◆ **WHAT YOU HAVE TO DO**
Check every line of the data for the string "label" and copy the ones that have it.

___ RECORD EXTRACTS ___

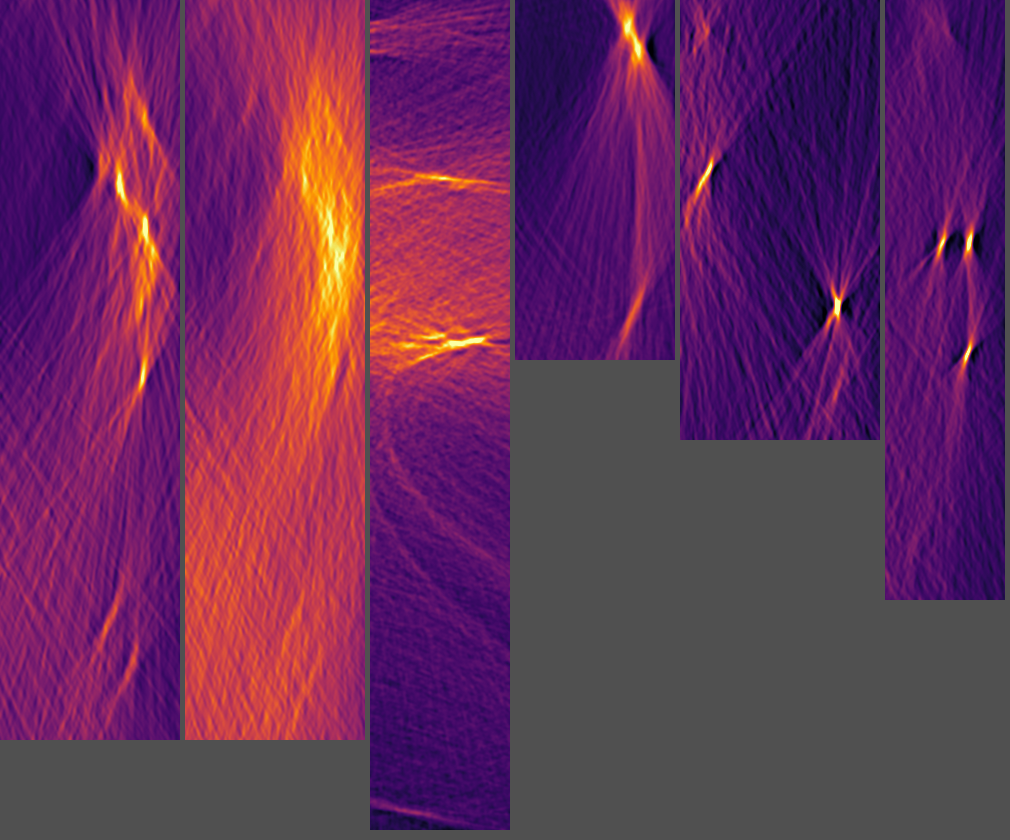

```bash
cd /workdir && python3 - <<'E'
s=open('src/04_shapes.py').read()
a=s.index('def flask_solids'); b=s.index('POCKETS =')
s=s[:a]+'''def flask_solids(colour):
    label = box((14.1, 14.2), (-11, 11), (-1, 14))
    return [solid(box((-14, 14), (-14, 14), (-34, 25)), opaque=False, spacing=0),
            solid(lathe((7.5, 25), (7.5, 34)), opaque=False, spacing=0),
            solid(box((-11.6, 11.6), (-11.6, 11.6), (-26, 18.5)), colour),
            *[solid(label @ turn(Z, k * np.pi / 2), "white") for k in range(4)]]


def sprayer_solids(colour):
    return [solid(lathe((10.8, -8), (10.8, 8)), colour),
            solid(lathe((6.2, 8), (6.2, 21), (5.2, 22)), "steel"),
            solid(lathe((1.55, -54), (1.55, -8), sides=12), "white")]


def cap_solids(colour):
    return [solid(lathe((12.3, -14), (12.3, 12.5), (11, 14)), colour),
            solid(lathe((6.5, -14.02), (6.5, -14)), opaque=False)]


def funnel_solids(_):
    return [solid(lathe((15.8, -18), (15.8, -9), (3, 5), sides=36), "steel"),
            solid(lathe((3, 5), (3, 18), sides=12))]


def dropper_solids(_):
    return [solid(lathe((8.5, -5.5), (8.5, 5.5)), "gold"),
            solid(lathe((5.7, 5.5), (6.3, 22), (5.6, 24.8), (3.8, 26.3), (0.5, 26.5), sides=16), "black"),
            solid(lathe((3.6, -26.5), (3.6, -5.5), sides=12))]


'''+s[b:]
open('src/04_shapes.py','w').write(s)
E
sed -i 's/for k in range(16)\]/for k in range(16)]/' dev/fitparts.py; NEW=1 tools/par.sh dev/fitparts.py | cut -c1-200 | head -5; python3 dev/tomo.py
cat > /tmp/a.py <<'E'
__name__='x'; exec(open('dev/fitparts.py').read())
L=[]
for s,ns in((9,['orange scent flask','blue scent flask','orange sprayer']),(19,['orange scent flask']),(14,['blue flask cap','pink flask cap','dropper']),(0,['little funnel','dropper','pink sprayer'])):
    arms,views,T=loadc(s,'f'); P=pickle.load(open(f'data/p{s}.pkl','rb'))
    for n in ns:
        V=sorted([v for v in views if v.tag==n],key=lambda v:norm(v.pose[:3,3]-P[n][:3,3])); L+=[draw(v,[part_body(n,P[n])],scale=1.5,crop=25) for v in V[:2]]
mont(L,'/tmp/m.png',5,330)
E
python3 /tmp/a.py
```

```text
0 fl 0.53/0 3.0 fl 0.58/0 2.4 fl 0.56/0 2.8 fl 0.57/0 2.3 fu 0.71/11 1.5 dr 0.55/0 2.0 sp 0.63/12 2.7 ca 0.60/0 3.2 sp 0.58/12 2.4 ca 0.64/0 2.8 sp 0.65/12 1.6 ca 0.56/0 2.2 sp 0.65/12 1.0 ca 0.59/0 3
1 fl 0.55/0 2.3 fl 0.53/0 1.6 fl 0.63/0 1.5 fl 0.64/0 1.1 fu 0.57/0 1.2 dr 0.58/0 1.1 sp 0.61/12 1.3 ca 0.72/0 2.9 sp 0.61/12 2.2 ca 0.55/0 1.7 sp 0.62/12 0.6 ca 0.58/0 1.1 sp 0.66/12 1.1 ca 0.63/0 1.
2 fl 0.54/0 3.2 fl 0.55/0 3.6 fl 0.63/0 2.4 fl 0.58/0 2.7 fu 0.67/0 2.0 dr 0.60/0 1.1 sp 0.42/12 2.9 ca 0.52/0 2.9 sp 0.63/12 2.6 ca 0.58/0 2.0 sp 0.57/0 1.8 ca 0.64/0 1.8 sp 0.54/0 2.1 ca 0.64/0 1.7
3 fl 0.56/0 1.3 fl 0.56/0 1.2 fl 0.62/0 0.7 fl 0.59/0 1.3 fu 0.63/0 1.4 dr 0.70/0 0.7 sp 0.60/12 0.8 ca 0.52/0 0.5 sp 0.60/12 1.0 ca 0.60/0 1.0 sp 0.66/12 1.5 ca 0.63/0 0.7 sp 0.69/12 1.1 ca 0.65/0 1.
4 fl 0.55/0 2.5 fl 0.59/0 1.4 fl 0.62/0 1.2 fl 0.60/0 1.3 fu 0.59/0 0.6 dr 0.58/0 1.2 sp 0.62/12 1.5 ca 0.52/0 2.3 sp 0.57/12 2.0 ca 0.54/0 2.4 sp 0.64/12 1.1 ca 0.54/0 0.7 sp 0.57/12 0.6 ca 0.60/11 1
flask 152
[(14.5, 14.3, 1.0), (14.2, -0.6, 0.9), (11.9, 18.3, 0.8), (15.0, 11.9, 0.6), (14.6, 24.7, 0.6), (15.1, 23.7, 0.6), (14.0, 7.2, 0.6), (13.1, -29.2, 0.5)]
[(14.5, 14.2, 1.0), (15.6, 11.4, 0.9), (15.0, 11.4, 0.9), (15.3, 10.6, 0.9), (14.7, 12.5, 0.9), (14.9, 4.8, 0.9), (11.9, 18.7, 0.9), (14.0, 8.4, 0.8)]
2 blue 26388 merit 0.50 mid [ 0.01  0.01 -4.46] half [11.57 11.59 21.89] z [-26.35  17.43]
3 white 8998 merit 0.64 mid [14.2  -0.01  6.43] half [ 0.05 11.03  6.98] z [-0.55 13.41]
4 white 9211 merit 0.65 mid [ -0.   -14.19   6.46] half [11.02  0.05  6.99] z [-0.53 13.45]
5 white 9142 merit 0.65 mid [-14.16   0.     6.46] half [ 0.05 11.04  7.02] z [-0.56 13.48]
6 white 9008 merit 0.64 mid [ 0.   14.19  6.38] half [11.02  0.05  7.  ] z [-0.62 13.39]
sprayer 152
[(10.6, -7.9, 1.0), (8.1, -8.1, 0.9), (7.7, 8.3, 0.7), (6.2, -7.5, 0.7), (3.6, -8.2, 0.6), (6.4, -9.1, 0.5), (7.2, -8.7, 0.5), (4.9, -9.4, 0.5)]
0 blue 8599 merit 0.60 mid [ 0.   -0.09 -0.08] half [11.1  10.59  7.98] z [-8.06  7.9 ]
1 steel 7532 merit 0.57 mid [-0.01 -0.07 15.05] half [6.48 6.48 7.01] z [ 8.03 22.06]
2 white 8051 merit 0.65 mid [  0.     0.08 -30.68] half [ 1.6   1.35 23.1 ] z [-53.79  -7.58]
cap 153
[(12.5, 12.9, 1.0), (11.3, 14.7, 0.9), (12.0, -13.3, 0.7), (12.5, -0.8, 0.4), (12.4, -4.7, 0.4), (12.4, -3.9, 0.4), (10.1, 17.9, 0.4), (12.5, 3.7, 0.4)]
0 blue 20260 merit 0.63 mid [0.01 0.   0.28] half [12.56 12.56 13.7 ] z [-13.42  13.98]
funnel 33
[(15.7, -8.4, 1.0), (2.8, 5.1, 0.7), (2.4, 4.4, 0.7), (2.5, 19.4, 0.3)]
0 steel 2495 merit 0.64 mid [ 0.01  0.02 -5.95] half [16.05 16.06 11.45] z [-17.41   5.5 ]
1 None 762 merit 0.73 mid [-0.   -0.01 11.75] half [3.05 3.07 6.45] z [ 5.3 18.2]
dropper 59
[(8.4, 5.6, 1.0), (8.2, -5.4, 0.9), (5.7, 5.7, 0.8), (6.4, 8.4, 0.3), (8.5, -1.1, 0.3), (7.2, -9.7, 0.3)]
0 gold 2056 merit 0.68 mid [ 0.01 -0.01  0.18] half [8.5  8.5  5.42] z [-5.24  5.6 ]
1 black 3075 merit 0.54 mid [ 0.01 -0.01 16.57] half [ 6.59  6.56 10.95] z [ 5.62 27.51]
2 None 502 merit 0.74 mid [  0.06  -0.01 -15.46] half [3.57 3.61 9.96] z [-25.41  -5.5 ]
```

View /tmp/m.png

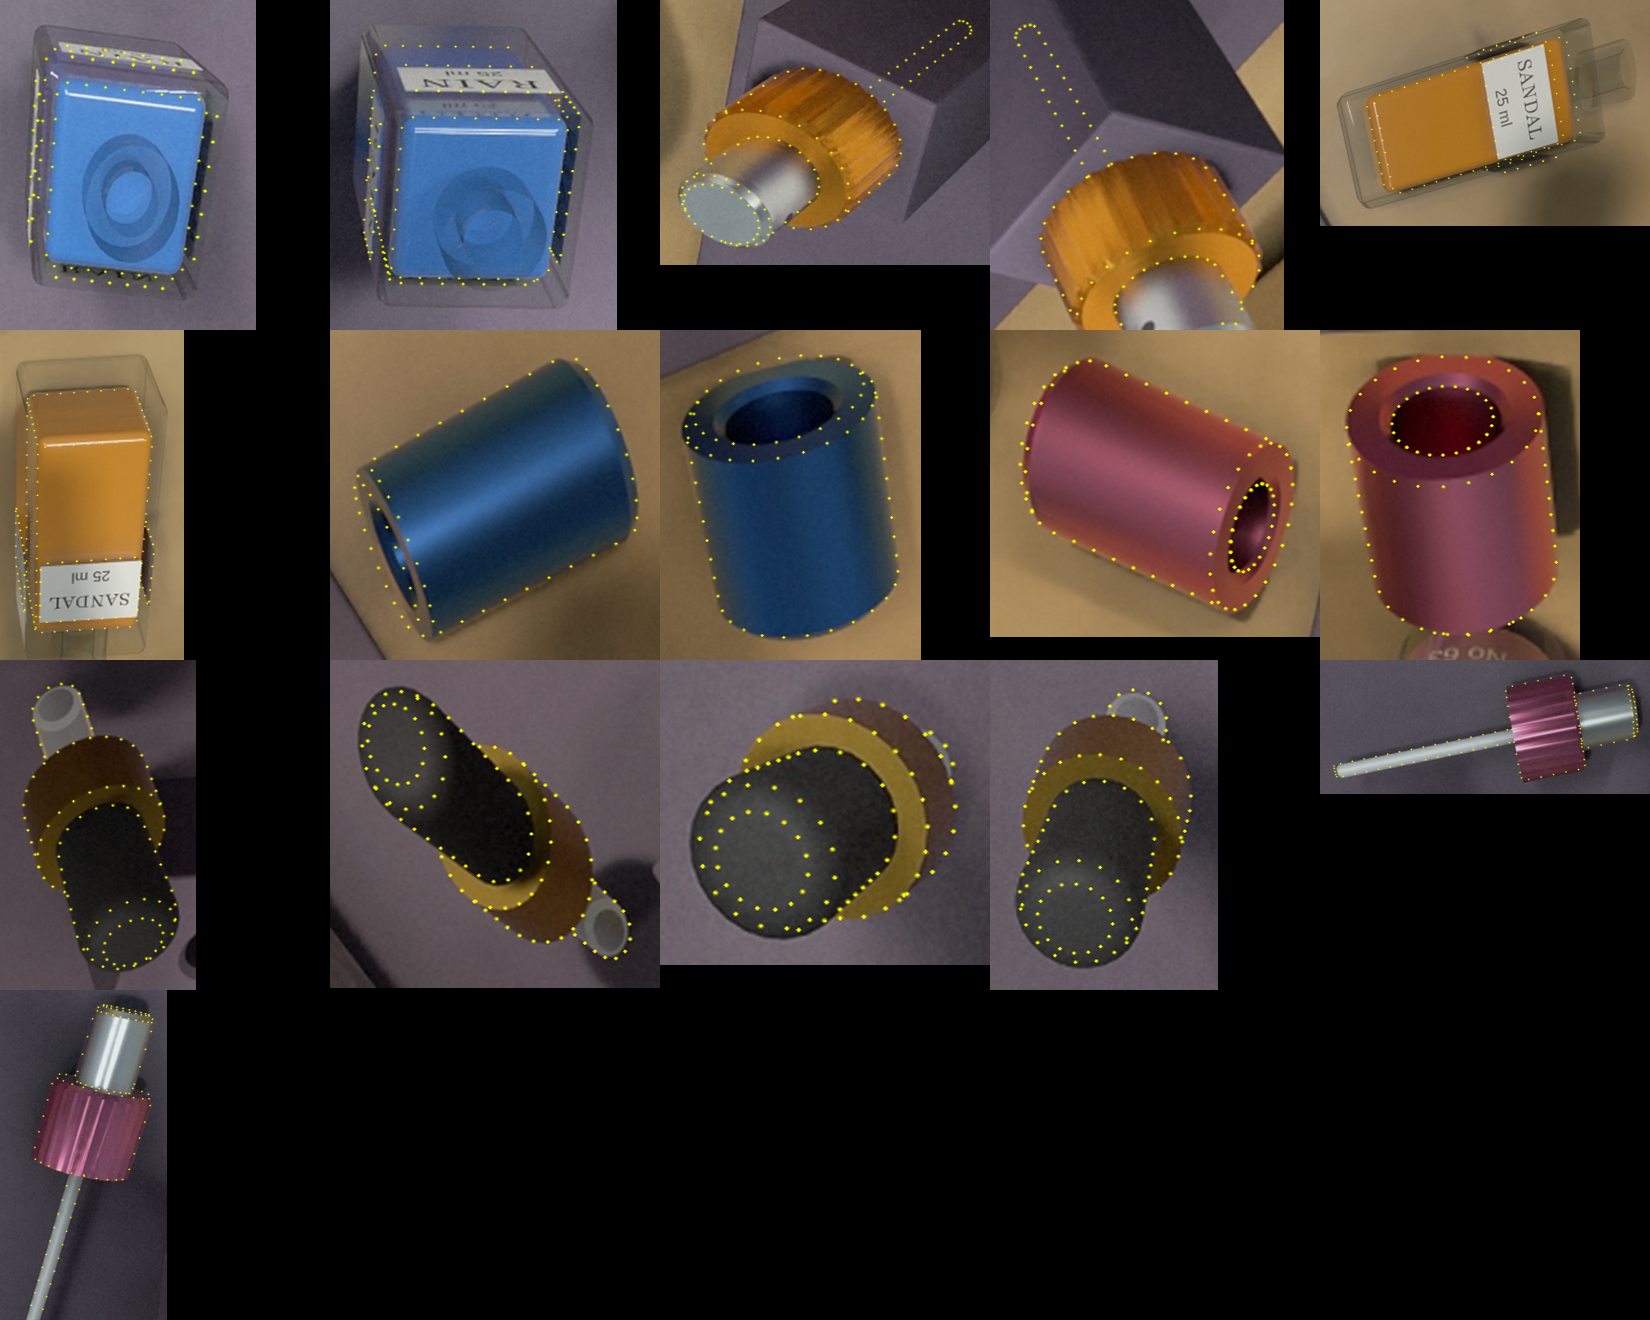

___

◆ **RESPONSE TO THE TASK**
    label = box((14.1, 14.2), (-11, 11), (-1, 14))
            *[solid(label @ turn(Z, k * np.pi / 2), "white") for k in range(4)]]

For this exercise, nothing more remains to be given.